2.BÖLÜM : Kaza, Hastane ve Telafi

34 5 0
                                    


Medya : Çınar

.......

" Yaşamayı öğrenmek için, birkaç defa ölmek gerekir. " ( Bukowski )

Gözlerimi gün ışığının geldiği yöne doğru araladım. Bugün de sabah olmuştu. Bir kötü günü daha geride bırakmış, sanki diğer kötü günlerime kucak açmak ister gibi, ellerimi iyice kaldırıp esnedim. Yattığım yerden dolayı belim biraz ağrıyordu. Gerçi evde kuş tüyünden yapılmış bir yatakta yattığım da söylenemezdi.

Kardeşlerim Defne ve Ozan her zaman babaları ve anneleri tarafından sevilen, şımartılarak büyütülmüş, her istedikleri sürekli yerine getirilen, züppe ikiz çocuklar olmuşlardı. Peki ya ben ? Ailede istenmiyor, dövülüyor, sövülüyor, üstüne üstlük babamın pis işlerini yapıyordum.

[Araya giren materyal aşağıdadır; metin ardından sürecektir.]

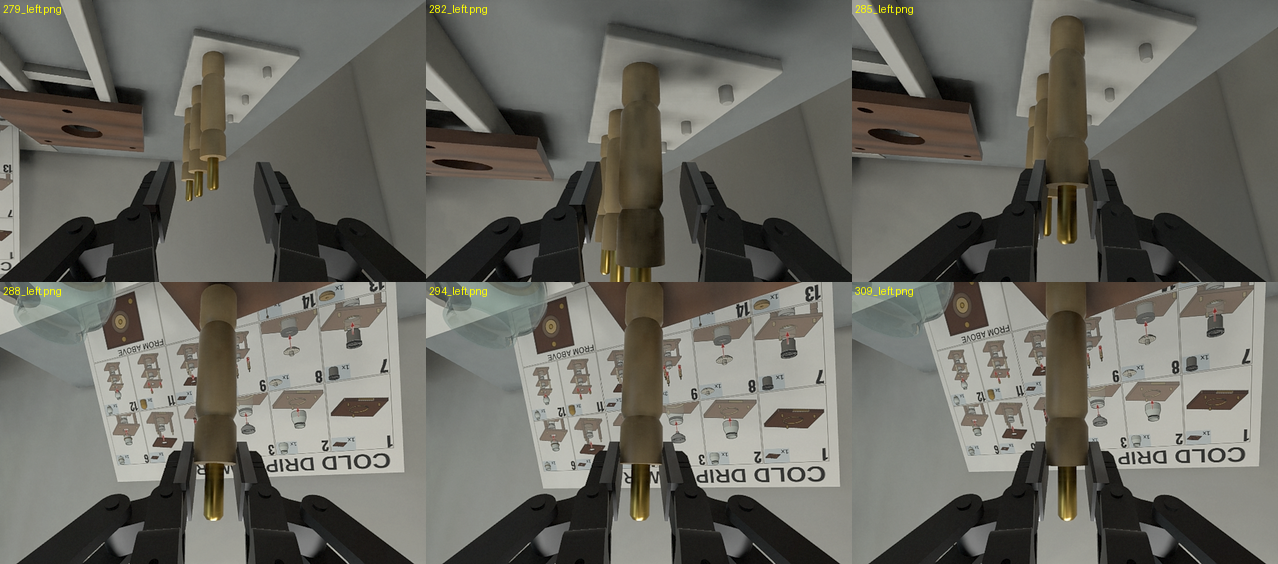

Babam bir banka müdürüydü. İşte, kötü işler de burada başlıyordu. O gün kim parasını çekip eve gidiyorsa babam hemen beni arıyor, takip ettiriyor ve uygun bir zamanda da bana parayı çaldırıyordu. Babamın banka müdürlüğünden kazandığındansa, benim çalıp ona götürdüğüm paralar deve' de tırnak kadar kalırdı. Zaten açtığı ve sürekli yenilediği ofislerden de belli oluyordu. Bu zamana kadar yapmamak için ne kadar dirensem de çabalarım hep boşa çıktı. Cani adam beni cezalandırmasını çok iyi biliyordu. Beni bıçaklamasından sonra babamın karşısında pek güçlü duramıyordum. Ya da bu zamana kadar hiç güçlü duramamış, sadece kendimi kandırıyordum...

....

Saat'e bakmak için, yastığımın altına koyduğum telefonumu aldım. '09:34' yazısını görüp, Gökhan amcanın yanına doğru ilerledim. O da bugün erkenciydi. Çarşafını toparlamaya çalışmış ama becerememiş, gözlerini ovuşturuyordu.

" Günaydın Gökişimm. " diyerek boynuna sarıldım. Burada kaldığım zaman sabahları böyle yapardım.

" Sana da günaydın benim deli kızımm."

Ellerimi Gökhan amcanın boynundan çekerek mutfağa doğru yavaş adımlarla yürüdüm. Küçük buzdolabının kapağını açtım ve tabii ki gördüğüm manzara beni şaşırtmadı. 3 tanecik zeytin ve artık neye dönüştüğü belli olmayan küçük bir peynir vardı. Tezgahta da birkaç kaşık tarhana çorbası vardı. Gökhan amcanın yanına gelmeyeli 1 hafta olmuştu sanırım. Yazık bu adam ne yiyip içmişti ? Getirdiklerimle 1 hafta yetinebilmişmiydi ?

Ben babamın iğrenç işleriyle uğraşırken Gökhan amcanın yanına gelememek beni çok üzmüştü. Bundan sonra daha çok para kazanıp Gökhan amca' ya daha çok yiyecek getirecektim.
Küçük bir bar' da şarkı söylüyordum. Benim yerimde başkası olsa babamın kirli işlerinden kendine bir pay çıkartabilirdi. Ama ben yapmazdım, çünkü ilahi adalete inanırım. Kendi emeğimle üç kuruş da olsa birşeyler kazanabilmek çok gurur veriyordu bana. Ve böyle olmaya da devam edecekti.

"Gökişimm, tarhana çorbası yapıyorum. Şimdilik bununla idare edelim. Ben bugün eve uğrayınca para alıp yanına geleceğim. Beraber marketten alışveriş yaparız. "

İçim buruk bir şekilde çorba yapmaya başladım. Birşeyler yapmam lazımdı. Gökhan amca bunlara layık biri değildi. O yüreği pamuk kalpli olan adama sefalet yakışmazdı.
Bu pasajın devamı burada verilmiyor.